Over the last few weeks, I have been reviewing what I have written and thinking about what I want to write, here and elsewhere, with a growing sense of despair. The writing was burdened with tired affectations, performative interjections and trite insights.
Even though the intent, and perhaps even the idea, was not in the lacking, the writing was, to put it bluntly, lazy; intellectually and creatively. And in re-reading some of the texts I realised I had resolved to expressing simple and earnest ideas through complicated and convoluted phrases, lacking the courage to admit anything less than cleverness in my writing, and attempting to pathetically compensate for this lack by a militant insistence on the integrity of my “intent”. I was, in short, producing ‘literature of desperation’ which Roberto Bolano in The Savage Detective reckons is ‘…of resentment, full of sharp instruments and lynched messiahs’.
And thus when a technical glitch offered to wipe off the entire contents of the blog (I have a backup elsewhere to remind me of my follies), I saw it as an opportunity to make amends.
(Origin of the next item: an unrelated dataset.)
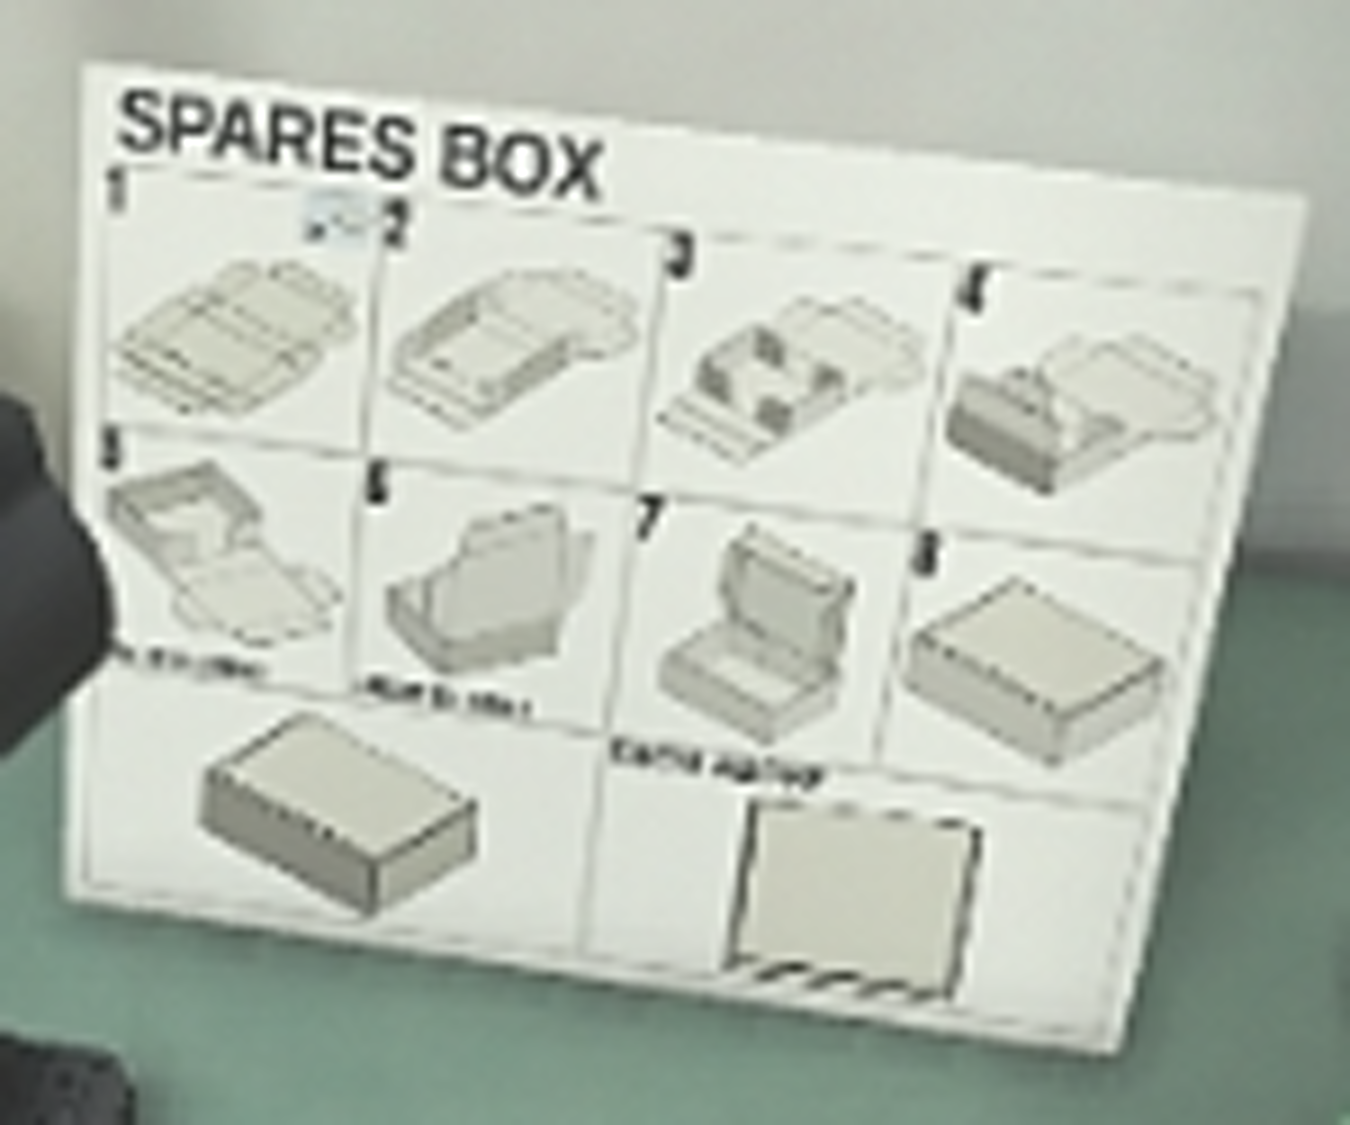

I agreed to allow myself, and others, an openness of ideas and intent, without compromising on one’s positions – political, intellectual and otherwise – to celebrate these spaces of cohabitation with courage. And in these spaces commit to practicing courage as Alan Badiou calls out for:
“…and courage, I would suggest, is the principal virtue in face of the disorientation of our own times….I would retain the status of courage as a virtue—that is, not an innate disposition, but something that constructs itself, and which one constructs, in practice. Courage, then, is the virtue which manifests itself through endurance in the impossible. This is not simply a matter of a momentary encounter with the impossible: that would be heroism, not courage. Heroism has always been represented not as a virtue but as a posture: as the moment when one turns to meet the impossible face to face. The virtue of courage constructs itself through endurance within the impossible; time is its raw material. What takes courage is to operate in terms of a different durée to that imposed by the law of the world. The point we are seeking must be one that can connect to another order of time” [New Left Review; 2008:41].
So I beckon anew as a scribe with old tools, ideas and the myriad experiences of being which I encounter, not as an exhibitionist but with courageous humility and patience which telling the tales of those living on the margins demands, especially if the intent is informed by seeking to blur boundaries and desire cohabitation as physical, political, poetic and philosophical realities.